Felix no lo había visto venir. Nunca pensó que estaría en esa posición: abierto de piernas, gimiendo con desesperación mientras el cuerpo de Hyunjin lo dominaba sin piedad. El calor entre sus cuerpos era casi insoportable, una mezcla de sudor, piel y deseo que no daba tregua.


Hyunjin lo embestía con fuerza, cada movimiento más profundo que el anterior, cada empujón más exigente, como si quisiera arrancarle hasta el último suspiro. Felix arqueaba la espalda, sus manos temblorosas se aferraban a las sábanas, tratando de encontrar algo a lo que anclarse. Su cuerpo temblaba bajo el peso de Hyunjin, que no se detenía, completamente perdido en su propio placer.


—¿Así te gusta, Felix? —gruñó Hyunjin, su voz grave y rota por la lujuria. Cada palabra le llegaba como un disparo directo al alma, y Felix solo pudo asentir, sin aliento, jadeando mientras sentía cada pulgada de Hyunjin llenándolo por completo.


—Dios... —Felix jadeó, sus piernas temblaban sin control, entreabiertas, completamente a merced del hombre que tanto había anhelado. Era un dolor placentero, uno que lo hacía querer más, aunque su cuerpo gritara lo contrario.


Hyunjin se inclinó hacia adelante, tomando el mentón de Felix con una mano firme, obligándolo a mirarlo a los ojos.


—Mírame —ordenó, y Felix obedeció. Sus ojos se encontraron en una conexión que lo dejó paralizado—. Quiero verte mientras te hago mío.


Felix sintió que sus labios se entreabrían, pero no podía formar palabras. Estaba demasiado perdido en el placer, demasiado roto bajo el control de Hyunjin. El hombre lo embestía sin compasión, como si cada movimiento estuviera destinado a grabar su posesión en cada parte de su cuerpo.


—Señor Hwang... —el nombre escapó de los labios de Felix en un gemido, como un ruego, una súplica que ni él mismo entendía.

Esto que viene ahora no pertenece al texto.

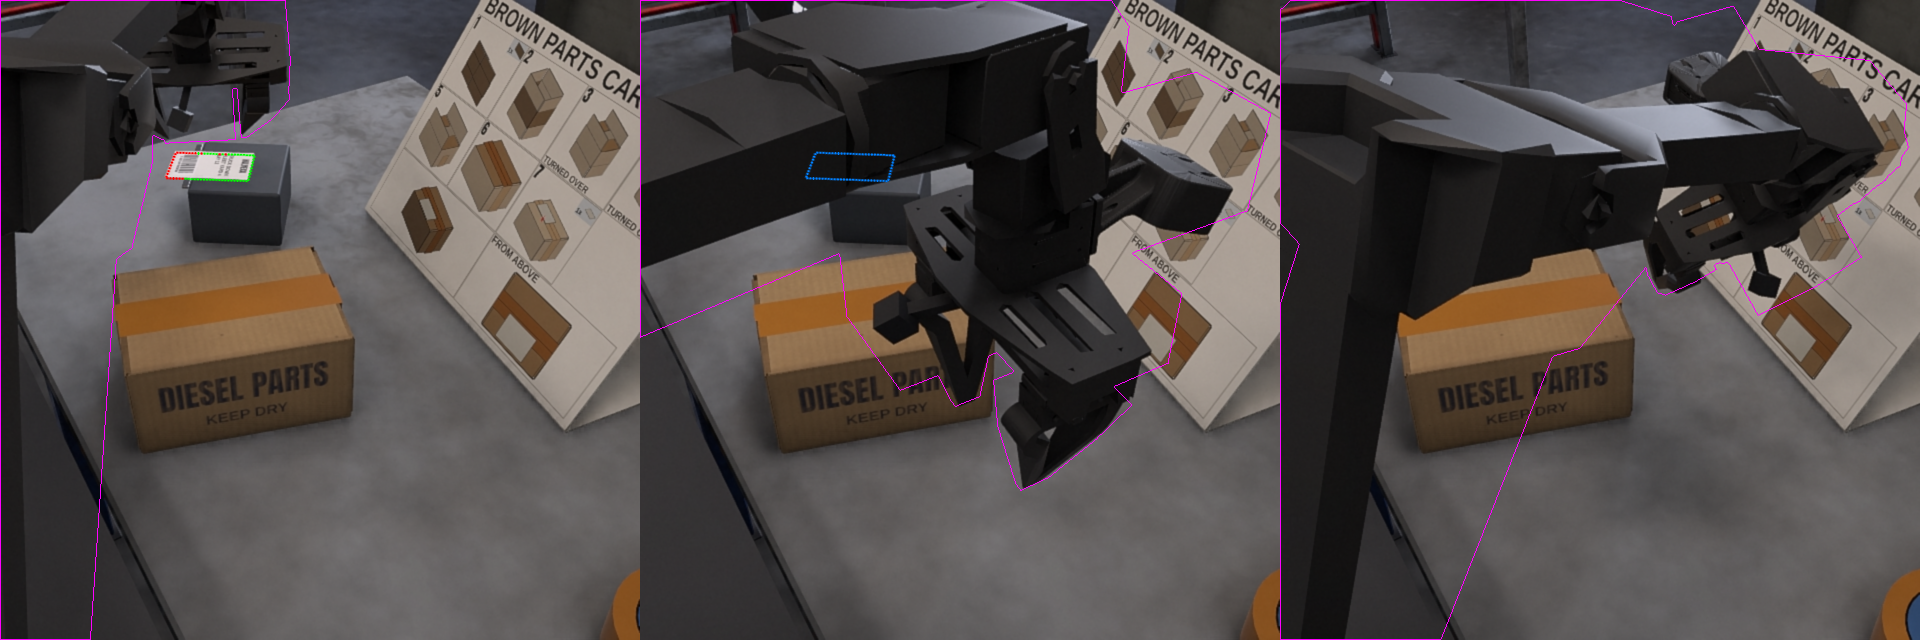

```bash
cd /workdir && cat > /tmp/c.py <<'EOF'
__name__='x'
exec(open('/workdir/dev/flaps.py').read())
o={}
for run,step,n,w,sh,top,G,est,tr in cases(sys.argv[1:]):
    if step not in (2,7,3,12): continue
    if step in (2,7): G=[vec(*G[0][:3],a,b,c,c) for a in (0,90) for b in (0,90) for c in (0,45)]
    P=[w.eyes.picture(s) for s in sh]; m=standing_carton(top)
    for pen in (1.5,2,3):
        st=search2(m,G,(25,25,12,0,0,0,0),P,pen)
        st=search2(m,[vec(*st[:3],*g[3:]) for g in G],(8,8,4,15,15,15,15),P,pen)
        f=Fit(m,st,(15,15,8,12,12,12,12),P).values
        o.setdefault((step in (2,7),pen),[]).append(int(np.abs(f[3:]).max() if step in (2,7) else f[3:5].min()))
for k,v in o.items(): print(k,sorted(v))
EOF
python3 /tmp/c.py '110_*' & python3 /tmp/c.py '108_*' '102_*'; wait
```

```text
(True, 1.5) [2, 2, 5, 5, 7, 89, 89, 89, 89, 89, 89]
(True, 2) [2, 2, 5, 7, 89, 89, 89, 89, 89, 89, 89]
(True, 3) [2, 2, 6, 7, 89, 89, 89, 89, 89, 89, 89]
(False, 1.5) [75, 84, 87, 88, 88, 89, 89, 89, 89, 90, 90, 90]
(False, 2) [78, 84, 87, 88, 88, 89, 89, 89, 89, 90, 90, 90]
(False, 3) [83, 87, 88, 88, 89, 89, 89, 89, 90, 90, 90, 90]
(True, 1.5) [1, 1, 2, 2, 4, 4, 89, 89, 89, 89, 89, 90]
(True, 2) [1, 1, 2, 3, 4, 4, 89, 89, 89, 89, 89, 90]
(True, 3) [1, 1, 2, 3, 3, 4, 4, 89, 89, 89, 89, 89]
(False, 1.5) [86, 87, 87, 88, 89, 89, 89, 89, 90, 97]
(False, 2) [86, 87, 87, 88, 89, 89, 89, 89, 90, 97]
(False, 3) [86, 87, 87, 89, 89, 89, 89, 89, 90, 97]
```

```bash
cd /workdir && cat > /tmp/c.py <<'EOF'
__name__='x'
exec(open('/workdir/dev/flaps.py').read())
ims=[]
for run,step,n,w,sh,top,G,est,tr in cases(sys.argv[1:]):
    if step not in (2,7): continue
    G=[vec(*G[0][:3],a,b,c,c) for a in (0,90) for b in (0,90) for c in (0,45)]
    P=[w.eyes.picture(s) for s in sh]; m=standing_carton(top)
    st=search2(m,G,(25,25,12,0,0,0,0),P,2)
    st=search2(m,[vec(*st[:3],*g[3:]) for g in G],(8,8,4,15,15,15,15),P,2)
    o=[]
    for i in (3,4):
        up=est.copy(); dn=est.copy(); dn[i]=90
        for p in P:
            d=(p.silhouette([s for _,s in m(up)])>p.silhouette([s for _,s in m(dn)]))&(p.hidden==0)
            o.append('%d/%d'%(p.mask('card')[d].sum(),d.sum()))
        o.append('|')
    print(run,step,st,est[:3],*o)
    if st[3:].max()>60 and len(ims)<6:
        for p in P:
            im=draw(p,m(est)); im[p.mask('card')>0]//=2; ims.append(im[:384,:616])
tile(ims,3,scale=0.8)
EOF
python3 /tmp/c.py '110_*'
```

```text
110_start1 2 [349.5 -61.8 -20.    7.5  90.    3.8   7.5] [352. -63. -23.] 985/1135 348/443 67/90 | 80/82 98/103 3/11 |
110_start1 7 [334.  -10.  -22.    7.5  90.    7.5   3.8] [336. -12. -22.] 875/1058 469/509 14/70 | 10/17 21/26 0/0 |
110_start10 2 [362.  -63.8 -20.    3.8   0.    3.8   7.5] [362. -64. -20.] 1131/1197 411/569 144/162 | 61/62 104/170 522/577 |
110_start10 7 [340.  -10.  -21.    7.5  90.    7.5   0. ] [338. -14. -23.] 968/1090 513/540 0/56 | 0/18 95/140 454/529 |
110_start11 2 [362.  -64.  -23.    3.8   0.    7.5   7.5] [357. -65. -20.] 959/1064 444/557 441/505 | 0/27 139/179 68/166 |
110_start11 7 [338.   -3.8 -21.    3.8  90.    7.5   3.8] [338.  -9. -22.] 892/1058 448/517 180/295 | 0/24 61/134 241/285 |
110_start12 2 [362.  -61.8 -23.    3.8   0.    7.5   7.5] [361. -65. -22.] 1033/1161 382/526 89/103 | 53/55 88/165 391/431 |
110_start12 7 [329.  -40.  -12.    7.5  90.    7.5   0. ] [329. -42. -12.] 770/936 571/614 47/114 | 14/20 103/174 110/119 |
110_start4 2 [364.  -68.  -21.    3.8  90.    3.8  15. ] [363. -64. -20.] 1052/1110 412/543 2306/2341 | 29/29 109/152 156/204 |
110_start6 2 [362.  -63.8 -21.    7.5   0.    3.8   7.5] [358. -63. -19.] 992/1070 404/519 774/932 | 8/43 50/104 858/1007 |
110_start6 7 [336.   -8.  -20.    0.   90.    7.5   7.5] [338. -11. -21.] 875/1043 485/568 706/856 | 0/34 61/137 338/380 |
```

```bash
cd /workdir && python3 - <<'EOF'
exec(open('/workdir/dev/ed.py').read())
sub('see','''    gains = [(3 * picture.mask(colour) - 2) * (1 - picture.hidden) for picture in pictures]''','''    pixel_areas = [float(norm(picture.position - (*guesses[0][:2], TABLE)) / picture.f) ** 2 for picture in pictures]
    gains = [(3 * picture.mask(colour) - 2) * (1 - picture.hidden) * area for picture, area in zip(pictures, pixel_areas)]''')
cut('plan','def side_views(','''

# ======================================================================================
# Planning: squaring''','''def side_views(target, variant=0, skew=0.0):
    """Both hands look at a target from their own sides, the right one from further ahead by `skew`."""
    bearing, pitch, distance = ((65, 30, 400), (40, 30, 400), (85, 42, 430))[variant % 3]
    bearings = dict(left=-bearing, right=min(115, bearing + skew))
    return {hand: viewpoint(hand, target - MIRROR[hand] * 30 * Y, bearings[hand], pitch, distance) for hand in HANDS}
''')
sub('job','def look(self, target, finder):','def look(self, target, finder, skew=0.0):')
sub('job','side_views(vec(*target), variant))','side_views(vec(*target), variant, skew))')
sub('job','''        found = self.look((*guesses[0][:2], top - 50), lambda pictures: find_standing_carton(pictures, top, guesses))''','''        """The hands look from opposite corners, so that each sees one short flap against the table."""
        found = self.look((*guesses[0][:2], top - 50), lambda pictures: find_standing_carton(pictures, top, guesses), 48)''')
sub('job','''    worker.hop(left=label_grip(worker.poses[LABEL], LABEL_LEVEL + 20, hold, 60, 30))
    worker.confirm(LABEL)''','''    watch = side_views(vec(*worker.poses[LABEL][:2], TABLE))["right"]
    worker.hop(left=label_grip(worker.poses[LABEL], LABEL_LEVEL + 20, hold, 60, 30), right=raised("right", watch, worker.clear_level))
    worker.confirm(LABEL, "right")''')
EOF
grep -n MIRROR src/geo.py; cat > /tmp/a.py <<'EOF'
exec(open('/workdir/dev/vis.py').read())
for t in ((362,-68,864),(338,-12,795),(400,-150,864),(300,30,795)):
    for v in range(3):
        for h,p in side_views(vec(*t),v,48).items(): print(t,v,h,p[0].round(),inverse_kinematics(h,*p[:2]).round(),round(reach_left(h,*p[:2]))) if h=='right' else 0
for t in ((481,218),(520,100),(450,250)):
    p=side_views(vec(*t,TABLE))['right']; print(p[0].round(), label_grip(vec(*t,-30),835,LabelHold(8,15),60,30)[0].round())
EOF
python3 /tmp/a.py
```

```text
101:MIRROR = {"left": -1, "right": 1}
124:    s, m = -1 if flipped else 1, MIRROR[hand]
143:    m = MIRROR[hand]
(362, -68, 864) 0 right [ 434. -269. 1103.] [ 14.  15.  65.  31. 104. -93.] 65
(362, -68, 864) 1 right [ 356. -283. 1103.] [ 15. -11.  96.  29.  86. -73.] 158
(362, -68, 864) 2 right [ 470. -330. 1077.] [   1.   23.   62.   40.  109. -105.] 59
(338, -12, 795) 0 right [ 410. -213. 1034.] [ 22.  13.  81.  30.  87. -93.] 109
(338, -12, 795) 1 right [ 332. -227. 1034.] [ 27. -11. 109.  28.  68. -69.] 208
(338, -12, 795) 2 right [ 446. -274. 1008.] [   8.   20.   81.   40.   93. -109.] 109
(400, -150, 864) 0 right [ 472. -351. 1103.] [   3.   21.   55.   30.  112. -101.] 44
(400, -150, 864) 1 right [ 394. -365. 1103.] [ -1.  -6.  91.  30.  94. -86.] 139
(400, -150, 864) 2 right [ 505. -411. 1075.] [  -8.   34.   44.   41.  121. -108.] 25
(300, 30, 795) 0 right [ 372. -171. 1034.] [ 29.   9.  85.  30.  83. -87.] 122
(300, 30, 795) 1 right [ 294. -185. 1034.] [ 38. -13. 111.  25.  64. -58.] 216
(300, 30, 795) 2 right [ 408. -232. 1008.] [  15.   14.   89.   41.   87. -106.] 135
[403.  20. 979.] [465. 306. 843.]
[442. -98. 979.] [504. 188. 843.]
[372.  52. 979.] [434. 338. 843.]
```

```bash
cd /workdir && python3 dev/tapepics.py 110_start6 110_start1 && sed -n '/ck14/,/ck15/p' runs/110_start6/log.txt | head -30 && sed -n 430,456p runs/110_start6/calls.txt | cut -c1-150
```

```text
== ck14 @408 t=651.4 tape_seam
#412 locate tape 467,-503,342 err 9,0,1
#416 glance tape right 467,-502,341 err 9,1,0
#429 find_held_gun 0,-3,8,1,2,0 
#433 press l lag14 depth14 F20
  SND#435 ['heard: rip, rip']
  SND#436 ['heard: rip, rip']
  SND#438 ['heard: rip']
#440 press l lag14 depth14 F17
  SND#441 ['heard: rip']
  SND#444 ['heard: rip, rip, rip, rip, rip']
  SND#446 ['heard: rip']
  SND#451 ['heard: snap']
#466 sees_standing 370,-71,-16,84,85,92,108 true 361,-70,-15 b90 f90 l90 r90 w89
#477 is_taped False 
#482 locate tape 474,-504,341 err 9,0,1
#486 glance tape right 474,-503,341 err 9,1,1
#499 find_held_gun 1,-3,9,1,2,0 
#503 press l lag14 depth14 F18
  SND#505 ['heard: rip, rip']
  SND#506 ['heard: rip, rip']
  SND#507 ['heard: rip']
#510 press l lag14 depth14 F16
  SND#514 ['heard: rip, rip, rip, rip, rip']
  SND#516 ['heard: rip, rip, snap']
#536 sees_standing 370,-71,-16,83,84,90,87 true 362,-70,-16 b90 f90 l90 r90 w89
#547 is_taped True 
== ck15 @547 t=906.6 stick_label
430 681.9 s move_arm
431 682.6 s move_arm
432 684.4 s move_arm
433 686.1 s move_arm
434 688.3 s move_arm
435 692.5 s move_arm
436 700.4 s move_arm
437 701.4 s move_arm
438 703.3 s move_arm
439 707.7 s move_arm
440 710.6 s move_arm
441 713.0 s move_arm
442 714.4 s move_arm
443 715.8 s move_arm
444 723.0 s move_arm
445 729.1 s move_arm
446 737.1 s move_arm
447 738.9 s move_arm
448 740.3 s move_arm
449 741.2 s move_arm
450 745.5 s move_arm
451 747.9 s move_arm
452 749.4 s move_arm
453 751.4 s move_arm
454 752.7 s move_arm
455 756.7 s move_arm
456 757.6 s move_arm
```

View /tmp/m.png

Pero Hyunjin solo sonrió, esa sonrisa arrogante y peligrosa que siempre llevaba, la misma que lo había hecho caer en sus redes desde el primer día.


—¿Eso es lo que querías, eh? —Hyunjin mordió el cuello de Felix con fuerza, dejando una marca profunda en su piel pálida. Felix gimió, su espalda arqueándose más mientras sentía el dolor mezclarse con el placer—. Siempre tan callado, siempre tan sumiso. ¿Y ahora? Mírate, pidiendo más.

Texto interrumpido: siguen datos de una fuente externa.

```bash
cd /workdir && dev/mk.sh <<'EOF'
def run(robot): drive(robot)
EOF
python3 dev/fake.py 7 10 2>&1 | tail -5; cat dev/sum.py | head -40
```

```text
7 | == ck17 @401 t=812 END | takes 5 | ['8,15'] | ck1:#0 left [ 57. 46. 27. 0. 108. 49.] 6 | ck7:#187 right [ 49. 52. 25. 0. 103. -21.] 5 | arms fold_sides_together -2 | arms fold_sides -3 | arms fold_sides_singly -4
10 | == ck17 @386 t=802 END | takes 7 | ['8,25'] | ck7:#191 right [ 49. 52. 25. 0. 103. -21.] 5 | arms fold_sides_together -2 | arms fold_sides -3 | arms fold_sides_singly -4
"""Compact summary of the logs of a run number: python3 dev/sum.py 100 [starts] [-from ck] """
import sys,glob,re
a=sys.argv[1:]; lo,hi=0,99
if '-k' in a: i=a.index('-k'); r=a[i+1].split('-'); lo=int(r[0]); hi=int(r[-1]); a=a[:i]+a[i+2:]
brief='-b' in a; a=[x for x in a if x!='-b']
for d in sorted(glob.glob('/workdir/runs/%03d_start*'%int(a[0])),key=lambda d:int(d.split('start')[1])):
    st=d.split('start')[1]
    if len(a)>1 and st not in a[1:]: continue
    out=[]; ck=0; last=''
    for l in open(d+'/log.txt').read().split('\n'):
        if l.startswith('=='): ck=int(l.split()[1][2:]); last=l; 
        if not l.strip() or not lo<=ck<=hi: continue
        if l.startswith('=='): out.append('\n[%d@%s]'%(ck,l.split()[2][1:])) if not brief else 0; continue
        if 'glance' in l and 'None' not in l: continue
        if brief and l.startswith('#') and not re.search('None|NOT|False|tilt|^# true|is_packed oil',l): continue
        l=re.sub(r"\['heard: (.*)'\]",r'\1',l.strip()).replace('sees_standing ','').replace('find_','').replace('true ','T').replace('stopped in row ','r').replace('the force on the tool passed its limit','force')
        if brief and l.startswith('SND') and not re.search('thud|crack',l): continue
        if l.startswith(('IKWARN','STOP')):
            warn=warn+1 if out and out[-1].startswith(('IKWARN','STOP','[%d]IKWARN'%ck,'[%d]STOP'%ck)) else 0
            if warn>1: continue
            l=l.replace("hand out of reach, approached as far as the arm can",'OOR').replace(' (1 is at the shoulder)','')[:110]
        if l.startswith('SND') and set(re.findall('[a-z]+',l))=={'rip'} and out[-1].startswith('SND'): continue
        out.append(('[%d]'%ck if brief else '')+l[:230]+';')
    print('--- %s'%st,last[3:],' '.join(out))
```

Felix no podía responder. Sus manos se movieron instintivamente hacia los hombros de Hyunjin, aferrándose con desesperación. Su cuerpo temblaba incontrolablemente mientras las embestidas de Hyunjin lo llevaban cada vez más cerca del límite.


—Mierda... Felix, eres perfecto —Hyunjin murmuró, sus movimientos se hacían más frenéticos, más intensos—. No puedo parar. No quiero parar.


Felix gritó, su voz se quebró en un gemido ahogado cuando sintió que su cuerpo finalmente se rendía. El placer lo atravesó como una tormenta, dejándolo completamente agotado bajo el peso de Hyunjin, que aún lo mantenía prisionero entre sus brazos, sus respiraciones descontroladas llenando el aire.


Horas antes...


La vida de Felix había sido simple, monótona. Era el chico del aseo, invisible para todos, especialmente para Hyunjin, el empresario que dominaba cada rincón de aquel edificio gigantesco con su presencia arrolladora. Hyunjin era famoso, asquerosamente rico, apuesto y peligrosamente inteligente. Felix lo observaba desde lejos, limpiando los pisos de mármol reluciente, soñando con lo imposible.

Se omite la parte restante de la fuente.